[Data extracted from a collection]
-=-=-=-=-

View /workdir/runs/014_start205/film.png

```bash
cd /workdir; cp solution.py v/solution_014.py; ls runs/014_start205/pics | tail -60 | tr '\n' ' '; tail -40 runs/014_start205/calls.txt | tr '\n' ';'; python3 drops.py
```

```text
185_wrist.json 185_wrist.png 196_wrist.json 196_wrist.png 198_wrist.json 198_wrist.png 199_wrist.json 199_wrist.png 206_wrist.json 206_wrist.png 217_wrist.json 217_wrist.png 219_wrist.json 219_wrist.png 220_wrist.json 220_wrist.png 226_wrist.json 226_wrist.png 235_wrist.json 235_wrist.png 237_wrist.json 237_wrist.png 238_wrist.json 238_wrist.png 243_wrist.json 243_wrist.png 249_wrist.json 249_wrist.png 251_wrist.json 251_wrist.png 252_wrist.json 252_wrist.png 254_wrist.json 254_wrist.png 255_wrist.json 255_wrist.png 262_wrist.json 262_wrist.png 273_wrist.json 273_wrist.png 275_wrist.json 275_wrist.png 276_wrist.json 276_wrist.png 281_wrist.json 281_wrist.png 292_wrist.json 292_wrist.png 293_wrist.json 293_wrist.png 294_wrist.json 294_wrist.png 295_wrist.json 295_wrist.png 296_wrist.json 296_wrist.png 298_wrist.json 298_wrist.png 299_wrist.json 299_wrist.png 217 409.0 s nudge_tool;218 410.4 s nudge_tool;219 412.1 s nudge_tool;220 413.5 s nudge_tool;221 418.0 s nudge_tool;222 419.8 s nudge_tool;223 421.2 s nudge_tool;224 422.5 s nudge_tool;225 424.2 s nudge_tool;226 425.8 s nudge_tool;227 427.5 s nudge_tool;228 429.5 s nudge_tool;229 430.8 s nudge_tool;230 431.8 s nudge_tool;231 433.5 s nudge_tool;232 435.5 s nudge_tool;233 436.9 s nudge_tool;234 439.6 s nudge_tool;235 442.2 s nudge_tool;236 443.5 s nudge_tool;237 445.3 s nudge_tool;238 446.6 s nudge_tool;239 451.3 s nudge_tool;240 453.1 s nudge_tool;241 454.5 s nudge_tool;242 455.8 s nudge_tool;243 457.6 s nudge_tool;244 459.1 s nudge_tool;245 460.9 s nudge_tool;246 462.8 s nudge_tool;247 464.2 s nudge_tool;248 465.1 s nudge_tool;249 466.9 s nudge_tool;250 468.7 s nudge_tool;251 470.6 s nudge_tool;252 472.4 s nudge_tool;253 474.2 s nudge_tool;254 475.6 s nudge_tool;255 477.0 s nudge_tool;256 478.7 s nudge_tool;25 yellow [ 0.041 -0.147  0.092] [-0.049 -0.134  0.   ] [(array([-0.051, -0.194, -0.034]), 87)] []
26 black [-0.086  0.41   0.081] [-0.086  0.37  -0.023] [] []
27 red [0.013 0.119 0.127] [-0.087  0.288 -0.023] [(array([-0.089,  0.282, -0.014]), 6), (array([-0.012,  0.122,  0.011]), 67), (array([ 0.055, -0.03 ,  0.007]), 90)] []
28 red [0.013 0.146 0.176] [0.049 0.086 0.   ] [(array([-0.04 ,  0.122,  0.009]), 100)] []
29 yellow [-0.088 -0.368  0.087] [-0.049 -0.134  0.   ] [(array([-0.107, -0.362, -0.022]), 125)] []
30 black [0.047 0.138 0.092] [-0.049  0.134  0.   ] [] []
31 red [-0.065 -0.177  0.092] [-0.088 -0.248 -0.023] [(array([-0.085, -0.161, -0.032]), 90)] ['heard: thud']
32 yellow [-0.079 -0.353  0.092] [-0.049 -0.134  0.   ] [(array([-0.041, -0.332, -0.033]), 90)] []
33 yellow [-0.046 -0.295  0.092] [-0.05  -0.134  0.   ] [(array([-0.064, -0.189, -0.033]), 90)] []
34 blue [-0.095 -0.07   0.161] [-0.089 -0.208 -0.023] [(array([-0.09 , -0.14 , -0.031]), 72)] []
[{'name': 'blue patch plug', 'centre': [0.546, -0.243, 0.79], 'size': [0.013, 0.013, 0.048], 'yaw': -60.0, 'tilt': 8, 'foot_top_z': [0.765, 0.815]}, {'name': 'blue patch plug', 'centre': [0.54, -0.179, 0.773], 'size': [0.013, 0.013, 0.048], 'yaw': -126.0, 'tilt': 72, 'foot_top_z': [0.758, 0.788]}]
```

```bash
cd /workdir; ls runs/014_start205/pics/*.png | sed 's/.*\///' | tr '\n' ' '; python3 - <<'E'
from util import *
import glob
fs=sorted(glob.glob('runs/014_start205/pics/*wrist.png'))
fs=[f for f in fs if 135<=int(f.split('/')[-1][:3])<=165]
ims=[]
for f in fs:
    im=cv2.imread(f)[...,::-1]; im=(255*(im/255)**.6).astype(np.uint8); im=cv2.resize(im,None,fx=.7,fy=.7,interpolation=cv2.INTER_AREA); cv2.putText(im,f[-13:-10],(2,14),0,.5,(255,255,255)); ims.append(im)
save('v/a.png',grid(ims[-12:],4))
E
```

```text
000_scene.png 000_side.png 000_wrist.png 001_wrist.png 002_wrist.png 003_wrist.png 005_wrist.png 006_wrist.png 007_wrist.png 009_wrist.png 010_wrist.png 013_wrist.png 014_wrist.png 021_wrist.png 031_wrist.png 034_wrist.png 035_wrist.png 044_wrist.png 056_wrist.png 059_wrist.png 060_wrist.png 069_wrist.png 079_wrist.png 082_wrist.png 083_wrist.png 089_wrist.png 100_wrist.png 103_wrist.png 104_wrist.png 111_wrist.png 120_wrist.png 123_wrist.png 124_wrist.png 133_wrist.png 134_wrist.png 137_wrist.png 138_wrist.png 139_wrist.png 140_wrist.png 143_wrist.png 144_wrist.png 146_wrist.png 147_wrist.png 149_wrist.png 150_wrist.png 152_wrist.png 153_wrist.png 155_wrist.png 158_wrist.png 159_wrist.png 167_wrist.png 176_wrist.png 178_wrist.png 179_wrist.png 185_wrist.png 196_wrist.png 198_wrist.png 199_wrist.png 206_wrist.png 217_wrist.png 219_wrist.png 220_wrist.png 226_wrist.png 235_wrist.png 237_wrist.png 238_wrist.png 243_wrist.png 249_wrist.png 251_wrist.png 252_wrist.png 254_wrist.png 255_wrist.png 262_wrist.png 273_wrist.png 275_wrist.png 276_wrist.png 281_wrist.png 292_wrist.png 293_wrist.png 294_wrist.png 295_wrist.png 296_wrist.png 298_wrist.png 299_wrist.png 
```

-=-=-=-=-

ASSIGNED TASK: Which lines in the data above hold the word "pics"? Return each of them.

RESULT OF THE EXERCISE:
cd /workdir; cp solution.py v/solution_014.py; ls runs/014_start205/pics | tail -60 | tr '\n' ' '; tail -40 runs/014_start205/calls.txt | tr '\n' ';'; python3 drops.py
cd /workdir; ls runs/014_start205/pics/*.png | sed 's/.*\///' | tr '\n' ' '; python3 - <<'E'
fs=sorted(glob.glob('runs/014_start205/pics/*wrist.png'))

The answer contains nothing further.